At the same time, two UPT teams that participated in the final Innovation Labs 2026 presented their projects at the E³UDRES² PhD Summer School, with the aim of finding research and innovation synergies for joint start-ups within the Alliance E³UDRES² – AgriTwin (precision farming with AI) and Tenue Vibe (rapid website modernization)
The closing ceremony was held by Prof. Emeritus Dr. Eng. Radu Vasiu, together with FH-Prof. Dipl.-Ing. Hannes Raffaseder, President of the E³UDRES² Association.
At the end of the program, all participants received digital badges issued through the E³UDRES² platform, physical participation certificates and, those who have completed all the practical activities, 2 ECTS credits. The graduation diplomas were handed over by Prof. Emeritus Dr. Eng. Radu Vasiu and FH-Prof. Dipl.-Ing. Hannes Raffaseder. All speakers of the event also received recognition diplomas, handed over by Prof. univ. em. dr. ing.
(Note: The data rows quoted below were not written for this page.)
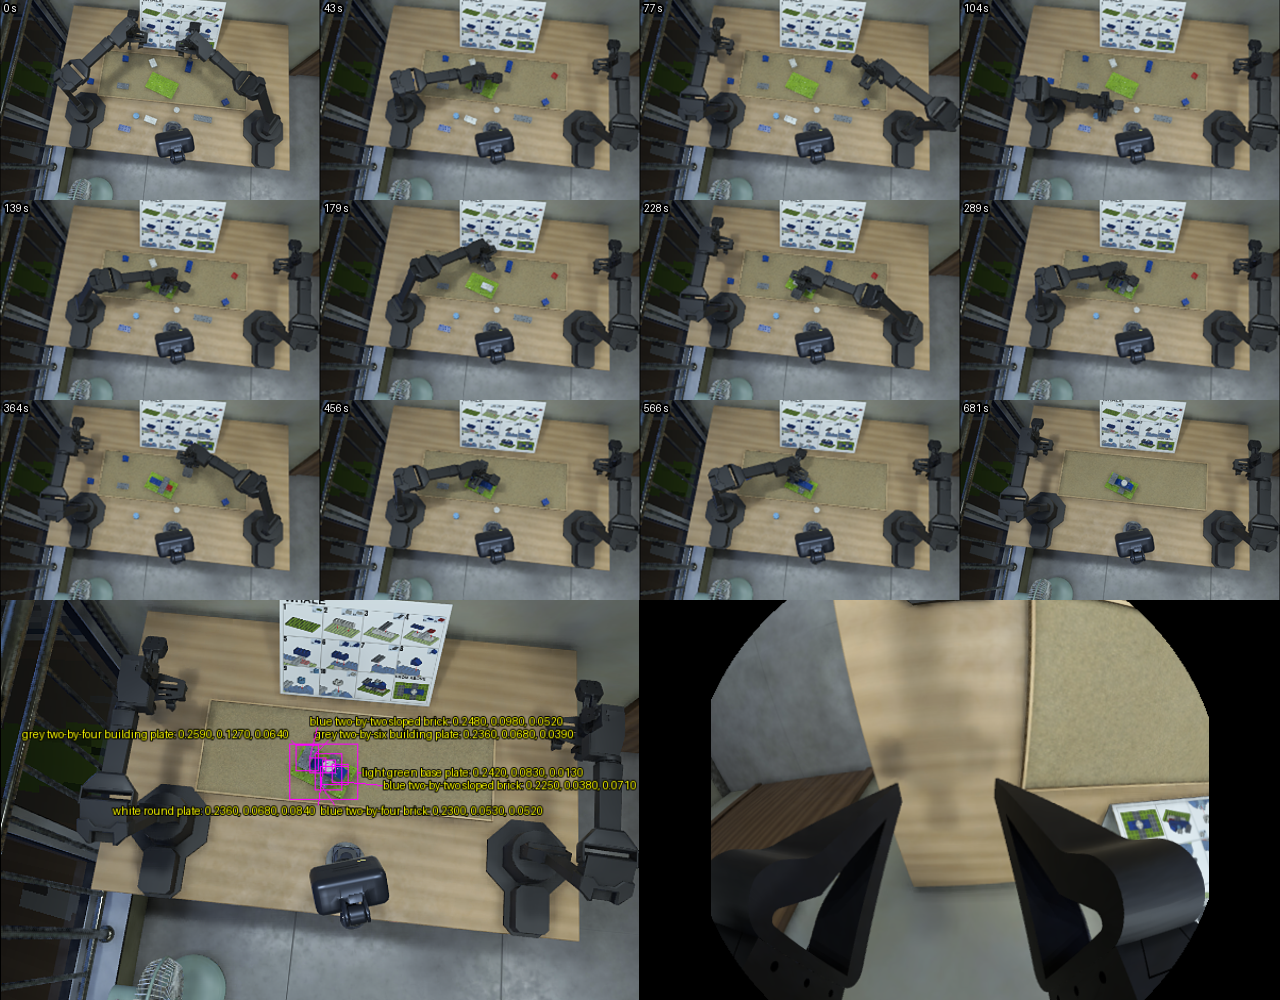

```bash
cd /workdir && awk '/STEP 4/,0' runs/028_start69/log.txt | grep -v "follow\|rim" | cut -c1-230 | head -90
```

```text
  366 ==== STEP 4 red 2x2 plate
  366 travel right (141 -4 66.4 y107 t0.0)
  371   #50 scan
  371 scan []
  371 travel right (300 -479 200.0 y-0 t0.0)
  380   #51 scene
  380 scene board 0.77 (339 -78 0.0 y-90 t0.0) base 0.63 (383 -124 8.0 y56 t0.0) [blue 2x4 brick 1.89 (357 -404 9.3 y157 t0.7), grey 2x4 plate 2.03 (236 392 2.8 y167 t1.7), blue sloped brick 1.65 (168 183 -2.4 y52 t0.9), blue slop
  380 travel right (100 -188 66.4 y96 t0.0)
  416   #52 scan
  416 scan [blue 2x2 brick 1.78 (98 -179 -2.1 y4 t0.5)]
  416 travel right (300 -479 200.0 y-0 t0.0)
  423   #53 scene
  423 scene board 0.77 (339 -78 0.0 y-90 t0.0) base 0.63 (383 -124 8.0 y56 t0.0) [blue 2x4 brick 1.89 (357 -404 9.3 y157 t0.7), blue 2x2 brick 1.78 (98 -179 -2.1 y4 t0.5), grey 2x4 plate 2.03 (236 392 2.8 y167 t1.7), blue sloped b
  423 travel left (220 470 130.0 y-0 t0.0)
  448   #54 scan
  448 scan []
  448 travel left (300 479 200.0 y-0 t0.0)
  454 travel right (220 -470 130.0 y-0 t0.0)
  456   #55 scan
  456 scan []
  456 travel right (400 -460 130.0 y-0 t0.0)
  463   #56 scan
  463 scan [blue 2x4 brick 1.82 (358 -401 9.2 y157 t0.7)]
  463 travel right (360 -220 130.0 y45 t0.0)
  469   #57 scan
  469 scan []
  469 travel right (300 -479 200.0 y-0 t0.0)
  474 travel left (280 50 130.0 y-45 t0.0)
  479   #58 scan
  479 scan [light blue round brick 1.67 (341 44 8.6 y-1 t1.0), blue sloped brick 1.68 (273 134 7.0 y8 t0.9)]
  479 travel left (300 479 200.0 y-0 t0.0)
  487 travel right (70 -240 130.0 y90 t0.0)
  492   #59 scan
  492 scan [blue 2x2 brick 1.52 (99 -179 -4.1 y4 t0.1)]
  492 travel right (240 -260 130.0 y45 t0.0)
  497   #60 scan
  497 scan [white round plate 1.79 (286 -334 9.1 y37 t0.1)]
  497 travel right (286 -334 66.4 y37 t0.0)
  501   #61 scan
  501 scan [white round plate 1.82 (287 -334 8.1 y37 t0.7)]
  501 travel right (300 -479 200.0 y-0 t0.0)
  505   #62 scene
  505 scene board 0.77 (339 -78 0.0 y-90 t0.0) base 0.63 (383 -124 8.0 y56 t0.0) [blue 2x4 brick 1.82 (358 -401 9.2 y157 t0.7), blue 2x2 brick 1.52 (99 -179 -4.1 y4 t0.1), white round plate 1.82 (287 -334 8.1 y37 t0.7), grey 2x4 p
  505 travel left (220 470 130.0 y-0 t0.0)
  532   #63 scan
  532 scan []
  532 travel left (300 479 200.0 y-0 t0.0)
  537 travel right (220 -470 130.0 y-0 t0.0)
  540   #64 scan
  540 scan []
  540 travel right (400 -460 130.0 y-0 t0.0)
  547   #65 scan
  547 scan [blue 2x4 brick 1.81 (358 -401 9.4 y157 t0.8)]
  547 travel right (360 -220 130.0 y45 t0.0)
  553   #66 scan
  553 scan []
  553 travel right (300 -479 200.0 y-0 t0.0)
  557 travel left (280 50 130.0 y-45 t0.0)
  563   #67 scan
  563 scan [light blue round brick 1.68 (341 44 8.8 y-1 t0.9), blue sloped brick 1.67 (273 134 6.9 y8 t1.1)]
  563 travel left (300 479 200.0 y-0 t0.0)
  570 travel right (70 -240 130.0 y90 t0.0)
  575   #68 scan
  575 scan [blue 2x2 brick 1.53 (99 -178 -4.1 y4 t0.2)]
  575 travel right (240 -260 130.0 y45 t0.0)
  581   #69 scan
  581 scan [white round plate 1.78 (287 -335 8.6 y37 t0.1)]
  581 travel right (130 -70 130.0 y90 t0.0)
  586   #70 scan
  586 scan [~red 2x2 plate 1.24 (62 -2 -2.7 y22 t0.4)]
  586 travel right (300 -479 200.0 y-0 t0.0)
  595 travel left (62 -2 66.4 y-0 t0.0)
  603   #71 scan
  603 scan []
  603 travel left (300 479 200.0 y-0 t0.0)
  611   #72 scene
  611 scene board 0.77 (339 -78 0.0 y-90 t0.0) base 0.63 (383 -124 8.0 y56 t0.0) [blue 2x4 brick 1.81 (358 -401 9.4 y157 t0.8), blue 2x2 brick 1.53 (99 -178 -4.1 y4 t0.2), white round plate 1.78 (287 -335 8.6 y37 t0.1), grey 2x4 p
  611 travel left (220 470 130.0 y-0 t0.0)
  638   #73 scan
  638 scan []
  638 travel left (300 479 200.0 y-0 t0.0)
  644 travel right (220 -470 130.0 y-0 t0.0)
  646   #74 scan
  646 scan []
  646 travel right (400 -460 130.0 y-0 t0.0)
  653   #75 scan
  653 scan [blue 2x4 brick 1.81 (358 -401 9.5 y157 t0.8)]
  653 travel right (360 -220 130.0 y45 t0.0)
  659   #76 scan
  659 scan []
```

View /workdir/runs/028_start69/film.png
Radu Vasiu.
The E³UDRES² Alliance is one of 50 European University Alliances in Europe – an initiative launched by the European Commission, indicating excellence in the field of higher education.
The E³UDRES² European University Alliance is comprised of nine higher education institutions: A combination of unique, scientific universities and universities of applied sciences (UAS).